Then go to yesterdays post, and laugh
Emry looked okay today.
But now, MY STOMACH feels like poop.
I hate this cycle of Kid sick - Mom Sick - Kid sick - Mom Sick.
I'm told it's normal though....
IN BRIGHT WEIGHT LOSS NEWS.
I am wearing a dress that has ALWAYS been snug on me and guess what.
TODAY, it isn't snug.
It's actually REALLY BIG on me.
And I am wearing a blazer that I have NEVER been able to button (got it as a gift and it looks just as cute opened and it appeared to fit that way...) and today... I GOT THE MOFO BUTTONED with ROOM TO SPARE.
I LOOK AMAZING TODAY.
One of the higher up's here told me about a Dr. Oz episode about Raspberry Ketones.
I'm looking into it.
Not that I'm NOT close to my goal weight.
But, perhaps I could supplement that on the side, when I get to the goal weight... just to help maintain?
I'm not a "Dr.

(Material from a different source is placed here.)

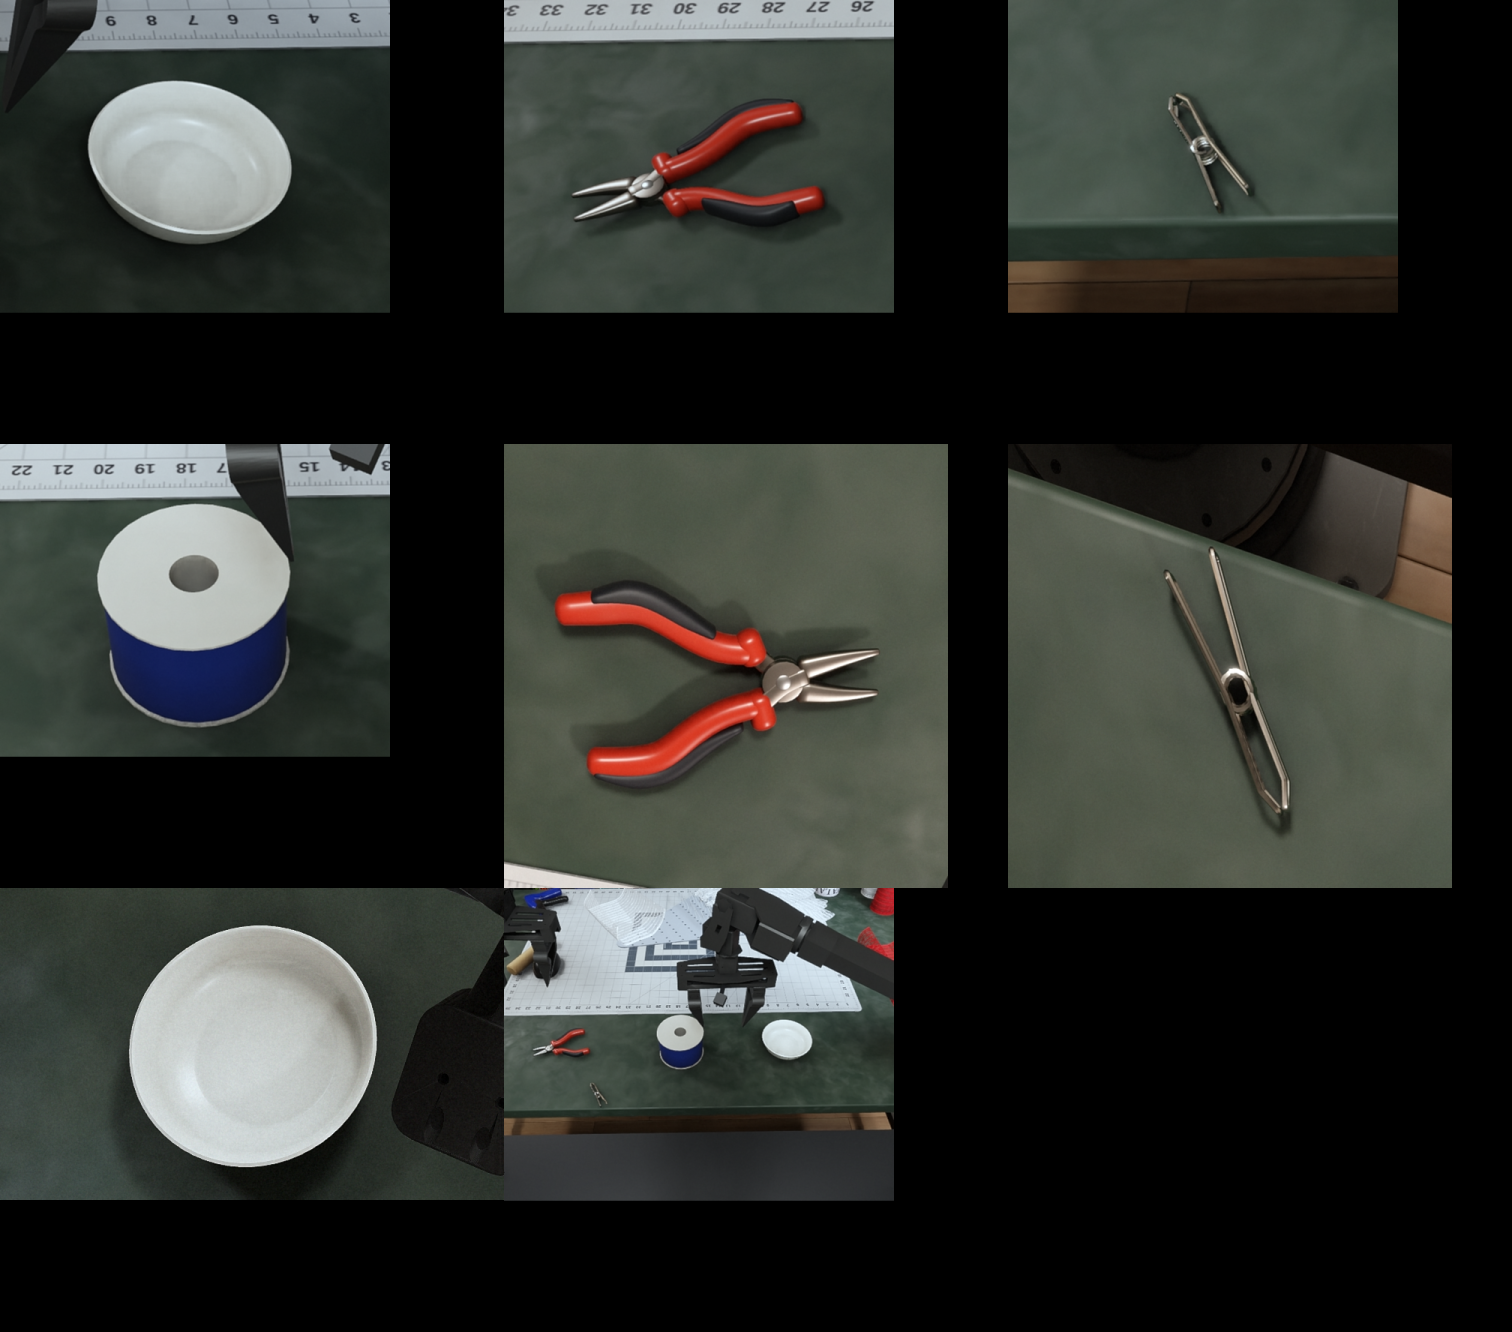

Oz says it, so it's LAW or SAFE." kind of gal... however, I have seen no horror stories online.. YET.
But, the fact that I am still losing weight without the crazy calorie counting.
That I can eat ALMOST normally, and still lose weight.... Is amazing.
I've definitely found out what my body needs to lose weight, and can do it WITHOUT STARVING.
I'm so impressed.
However, I'm kind of bummed that it took me 4.5 years to get a hold on.
WHATEVS, I'm here now, and I'm awesome.
What else is going on?
Tonight is a NICK NIGHT.
He didn't bring food (thankfully) on Tuesday. Which was good because Emry was ill.
But tonight, who knows!
I wish Nick would see the point, that he cannot feed Emry properly.
He cannot maintain two meals a week, which means that he will never be able to take care of Emry on his own, even for a weekend.
I wish he would see how strong and smart my son is, and how his influence is only going to hurt him.
NO ONE RESPONDS WELL TO SOMEONE WHO COMES AND GOES AS THEY PLEASE, WHEN THEY PLEASE.
I WISH, that Nick would stop asking me what Emry likes, and start ASKING EMRY.
However, being as Nick is dense, and passive aggressive, He'll never see what's right in front of him.
Either out of spite, or ... indifference.
Just have to wait it out.
I know the bottom will drop out of this soon.
I just am dreading fixing it....
I DID NOT SLEEP LAST NIGHT.
Do you want to know why?
My bed broke.
Not like, in half.
Not like, I was thrown onto the floor or anything.
Well, as I was drifting off to sleep, my imagination beginning to run away with me.
I guess my body knew something was coming.
As I willed myself to sleep.....
A LARGE piece of my metal frame CRASHED to the floor.
I swear, I almost died.
It crashed to the floor, and I leaped out of bed.
This wasn't a necessary, needed it so I can sleep, piece.
It was just large and loud...
My adrenaline went up, and my chances of sleep DIMINISHED.
And when I did start to doze off again, I had nightmares (caused from increased adrenaline) which woke me back up.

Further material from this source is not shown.